2019-04-30 07:34:29 | 徒然

 今日で平成も終わりという思いがあるからかもしれないが、朝の散歩に出てみると町は静かで車も少なく人通りも見受けられず、まさに年の瀬の雰囲気そのままである。
日章旗を掲げておられるお宅もあった。
松飾りこそないがまさに平成の大晦日といった町の風情である。小ぬか雨が降っていて、空気さえ浄化されているように感じられる。
両陛下のご退位を感謝をもってお送りし、明日は新天皇の誕生に歓びにあふれたはじけるような祝意が全国津々浦々に満ち溢れる事であろう。
今日の散歩は早足をやめてゆっくり歩こうと考え、静かに歩を進めながら平成の御代最後の日の感慨に浸った。
これで昭和・平成・令和三代を生きることになるが、「昭和も遠くなりにけり」の感を深くする。
最近「自分史」をしたためていると、その思いが心を揺さぶり、しばしタイピングの手を止めてしまうことさえある。

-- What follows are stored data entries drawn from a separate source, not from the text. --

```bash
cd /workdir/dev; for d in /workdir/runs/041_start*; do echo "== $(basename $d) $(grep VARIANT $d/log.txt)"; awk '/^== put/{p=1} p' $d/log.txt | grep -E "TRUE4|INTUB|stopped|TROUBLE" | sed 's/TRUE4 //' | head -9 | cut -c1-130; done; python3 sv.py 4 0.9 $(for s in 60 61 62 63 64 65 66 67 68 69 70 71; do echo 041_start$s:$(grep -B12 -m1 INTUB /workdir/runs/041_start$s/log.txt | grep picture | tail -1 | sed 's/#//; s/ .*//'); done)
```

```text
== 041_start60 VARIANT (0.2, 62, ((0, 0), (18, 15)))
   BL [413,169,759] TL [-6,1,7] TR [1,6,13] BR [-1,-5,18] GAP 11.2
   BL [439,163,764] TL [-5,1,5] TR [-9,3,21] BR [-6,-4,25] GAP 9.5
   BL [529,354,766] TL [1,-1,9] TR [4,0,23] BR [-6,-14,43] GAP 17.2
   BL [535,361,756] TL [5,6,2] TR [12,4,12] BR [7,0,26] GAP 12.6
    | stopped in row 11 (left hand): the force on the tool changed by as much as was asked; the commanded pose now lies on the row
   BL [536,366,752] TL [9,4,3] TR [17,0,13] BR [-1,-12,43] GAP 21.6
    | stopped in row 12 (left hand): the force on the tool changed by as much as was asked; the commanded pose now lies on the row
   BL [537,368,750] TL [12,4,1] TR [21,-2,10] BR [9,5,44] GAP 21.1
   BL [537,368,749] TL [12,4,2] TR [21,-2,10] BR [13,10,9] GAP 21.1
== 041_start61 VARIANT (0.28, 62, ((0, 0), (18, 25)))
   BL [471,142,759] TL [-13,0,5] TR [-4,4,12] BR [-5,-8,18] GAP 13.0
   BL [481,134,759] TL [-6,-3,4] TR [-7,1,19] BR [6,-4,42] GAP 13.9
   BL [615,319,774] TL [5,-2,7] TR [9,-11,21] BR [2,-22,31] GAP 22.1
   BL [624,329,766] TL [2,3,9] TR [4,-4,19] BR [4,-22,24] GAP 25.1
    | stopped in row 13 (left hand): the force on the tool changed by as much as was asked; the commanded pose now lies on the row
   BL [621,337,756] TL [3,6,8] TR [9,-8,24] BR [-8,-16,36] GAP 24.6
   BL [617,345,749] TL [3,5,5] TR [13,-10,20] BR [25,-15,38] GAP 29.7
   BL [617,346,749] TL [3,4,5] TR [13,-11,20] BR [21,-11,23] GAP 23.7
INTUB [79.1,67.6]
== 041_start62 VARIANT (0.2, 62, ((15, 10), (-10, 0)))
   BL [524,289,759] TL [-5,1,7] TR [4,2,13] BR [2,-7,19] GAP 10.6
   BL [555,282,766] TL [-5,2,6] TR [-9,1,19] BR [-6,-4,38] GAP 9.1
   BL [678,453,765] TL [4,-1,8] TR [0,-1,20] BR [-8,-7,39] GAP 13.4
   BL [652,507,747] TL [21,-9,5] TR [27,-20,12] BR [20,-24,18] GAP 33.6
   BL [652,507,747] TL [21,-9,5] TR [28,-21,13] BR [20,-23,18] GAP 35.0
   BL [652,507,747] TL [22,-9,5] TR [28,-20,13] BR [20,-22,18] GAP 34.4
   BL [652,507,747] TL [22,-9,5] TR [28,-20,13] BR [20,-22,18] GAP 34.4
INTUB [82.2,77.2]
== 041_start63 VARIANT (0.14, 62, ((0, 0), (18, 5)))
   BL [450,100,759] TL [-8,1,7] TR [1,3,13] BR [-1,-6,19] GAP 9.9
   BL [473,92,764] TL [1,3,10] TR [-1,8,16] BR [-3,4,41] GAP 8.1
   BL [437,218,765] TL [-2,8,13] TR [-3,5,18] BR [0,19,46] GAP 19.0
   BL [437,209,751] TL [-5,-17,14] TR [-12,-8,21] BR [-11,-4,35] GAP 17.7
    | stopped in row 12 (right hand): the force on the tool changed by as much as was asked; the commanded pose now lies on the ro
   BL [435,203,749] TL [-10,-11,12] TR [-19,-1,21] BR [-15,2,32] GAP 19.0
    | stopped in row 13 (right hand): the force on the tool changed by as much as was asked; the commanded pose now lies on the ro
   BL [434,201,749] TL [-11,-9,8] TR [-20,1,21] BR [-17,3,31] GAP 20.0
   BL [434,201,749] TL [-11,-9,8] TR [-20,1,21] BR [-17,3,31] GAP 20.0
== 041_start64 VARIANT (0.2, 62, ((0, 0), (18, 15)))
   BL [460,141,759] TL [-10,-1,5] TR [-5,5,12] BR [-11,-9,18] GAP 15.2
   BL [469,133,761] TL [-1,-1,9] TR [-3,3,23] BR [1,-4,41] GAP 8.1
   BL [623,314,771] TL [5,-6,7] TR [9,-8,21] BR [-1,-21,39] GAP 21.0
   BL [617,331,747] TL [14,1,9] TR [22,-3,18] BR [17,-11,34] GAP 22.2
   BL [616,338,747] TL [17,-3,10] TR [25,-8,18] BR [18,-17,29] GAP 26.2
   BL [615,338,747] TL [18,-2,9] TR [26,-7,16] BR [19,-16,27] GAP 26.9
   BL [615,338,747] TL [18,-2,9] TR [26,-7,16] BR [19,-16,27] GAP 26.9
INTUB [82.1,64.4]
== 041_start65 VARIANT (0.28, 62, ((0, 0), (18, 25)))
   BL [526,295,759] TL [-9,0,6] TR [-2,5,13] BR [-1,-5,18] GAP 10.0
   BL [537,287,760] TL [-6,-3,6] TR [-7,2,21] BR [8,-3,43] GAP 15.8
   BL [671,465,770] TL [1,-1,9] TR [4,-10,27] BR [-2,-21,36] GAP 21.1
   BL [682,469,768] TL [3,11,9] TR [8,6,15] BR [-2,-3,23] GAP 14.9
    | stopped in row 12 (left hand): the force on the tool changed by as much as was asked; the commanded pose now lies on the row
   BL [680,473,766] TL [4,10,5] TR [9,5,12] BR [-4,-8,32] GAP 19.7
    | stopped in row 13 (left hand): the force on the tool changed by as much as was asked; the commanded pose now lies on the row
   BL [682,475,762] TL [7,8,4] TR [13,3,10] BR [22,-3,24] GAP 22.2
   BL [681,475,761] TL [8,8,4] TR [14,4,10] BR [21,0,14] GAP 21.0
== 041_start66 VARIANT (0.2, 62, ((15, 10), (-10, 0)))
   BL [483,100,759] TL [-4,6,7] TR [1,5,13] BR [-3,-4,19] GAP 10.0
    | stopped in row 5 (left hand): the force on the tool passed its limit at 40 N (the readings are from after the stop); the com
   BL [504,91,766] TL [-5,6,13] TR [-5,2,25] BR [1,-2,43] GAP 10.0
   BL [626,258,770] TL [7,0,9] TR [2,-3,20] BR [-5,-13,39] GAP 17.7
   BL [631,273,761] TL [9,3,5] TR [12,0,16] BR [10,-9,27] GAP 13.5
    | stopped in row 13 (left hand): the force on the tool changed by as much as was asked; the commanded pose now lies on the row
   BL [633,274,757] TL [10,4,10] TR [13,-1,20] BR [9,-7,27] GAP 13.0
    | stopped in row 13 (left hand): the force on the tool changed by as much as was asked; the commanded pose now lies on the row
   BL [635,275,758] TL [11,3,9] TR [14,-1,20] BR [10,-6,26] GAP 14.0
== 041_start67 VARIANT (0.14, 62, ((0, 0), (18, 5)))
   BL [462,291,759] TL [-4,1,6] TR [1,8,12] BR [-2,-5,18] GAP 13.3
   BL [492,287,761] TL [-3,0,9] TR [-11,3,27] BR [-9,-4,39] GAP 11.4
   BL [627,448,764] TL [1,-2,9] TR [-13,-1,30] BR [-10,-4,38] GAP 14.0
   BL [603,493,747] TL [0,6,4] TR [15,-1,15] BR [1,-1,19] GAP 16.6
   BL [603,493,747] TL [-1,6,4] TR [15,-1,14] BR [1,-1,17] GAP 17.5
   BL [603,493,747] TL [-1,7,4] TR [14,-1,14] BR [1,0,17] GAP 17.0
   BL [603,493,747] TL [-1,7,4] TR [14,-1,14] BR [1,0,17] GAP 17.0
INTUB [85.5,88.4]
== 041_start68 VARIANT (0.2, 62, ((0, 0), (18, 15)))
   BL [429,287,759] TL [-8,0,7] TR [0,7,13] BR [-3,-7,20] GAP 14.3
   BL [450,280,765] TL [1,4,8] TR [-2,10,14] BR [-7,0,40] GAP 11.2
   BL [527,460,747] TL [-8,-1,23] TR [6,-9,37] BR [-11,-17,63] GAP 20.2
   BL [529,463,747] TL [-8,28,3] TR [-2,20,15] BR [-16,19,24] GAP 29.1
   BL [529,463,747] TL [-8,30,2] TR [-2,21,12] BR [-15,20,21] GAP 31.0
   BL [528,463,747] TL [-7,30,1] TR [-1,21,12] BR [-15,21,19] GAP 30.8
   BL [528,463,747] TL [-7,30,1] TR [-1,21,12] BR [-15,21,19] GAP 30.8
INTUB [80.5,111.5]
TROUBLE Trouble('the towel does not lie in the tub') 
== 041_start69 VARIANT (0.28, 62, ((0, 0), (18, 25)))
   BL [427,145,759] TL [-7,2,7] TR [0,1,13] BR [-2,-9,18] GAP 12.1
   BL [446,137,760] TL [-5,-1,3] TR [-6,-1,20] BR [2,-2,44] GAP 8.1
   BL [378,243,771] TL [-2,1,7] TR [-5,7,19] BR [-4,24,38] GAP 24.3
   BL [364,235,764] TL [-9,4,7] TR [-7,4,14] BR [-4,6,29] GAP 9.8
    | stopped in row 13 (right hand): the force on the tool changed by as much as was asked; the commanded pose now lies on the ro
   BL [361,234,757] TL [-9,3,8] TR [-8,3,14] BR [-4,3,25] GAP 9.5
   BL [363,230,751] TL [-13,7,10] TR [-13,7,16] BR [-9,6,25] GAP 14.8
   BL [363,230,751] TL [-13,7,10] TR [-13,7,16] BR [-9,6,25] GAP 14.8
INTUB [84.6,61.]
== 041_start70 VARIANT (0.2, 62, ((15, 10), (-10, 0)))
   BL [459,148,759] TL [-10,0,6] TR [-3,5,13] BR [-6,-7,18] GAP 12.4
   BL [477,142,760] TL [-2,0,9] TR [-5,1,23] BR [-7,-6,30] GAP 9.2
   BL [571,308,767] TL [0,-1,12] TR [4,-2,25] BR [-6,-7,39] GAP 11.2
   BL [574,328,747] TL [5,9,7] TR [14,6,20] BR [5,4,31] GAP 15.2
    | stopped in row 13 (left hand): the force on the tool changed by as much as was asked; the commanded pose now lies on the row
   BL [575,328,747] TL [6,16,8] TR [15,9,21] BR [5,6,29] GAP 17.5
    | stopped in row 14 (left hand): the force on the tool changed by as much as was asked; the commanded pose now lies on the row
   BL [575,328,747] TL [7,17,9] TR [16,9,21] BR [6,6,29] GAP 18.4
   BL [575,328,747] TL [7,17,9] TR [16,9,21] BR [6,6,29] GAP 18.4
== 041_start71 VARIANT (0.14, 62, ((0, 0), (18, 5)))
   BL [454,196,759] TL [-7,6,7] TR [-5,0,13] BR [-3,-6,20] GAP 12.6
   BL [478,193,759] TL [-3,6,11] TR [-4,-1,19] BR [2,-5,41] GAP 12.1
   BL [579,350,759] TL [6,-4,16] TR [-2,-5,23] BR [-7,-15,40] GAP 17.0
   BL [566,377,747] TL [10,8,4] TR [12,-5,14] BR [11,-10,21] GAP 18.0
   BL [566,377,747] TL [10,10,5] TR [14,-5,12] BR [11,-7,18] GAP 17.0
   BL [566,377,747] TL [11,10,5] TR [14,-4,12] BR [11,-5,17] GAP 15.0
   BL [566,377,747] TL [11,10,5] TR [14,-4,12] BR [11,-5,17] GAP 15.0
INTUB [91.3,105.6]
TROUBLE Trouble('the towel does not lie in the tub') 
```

「老いた」ことを実感させられる昨今だが、「令和」がどのような時代に生まれ変わるのかを一日も長く見てやろうという欲も出てくる。
私の晩年は、このサイトを運営することで大いに勇気つけられた。沢山の皆様にサイトを訪問いただけたことは、望外の幸せであり生きる力になっている。
平成の大晦日、まさに感謝の思いを深くしている。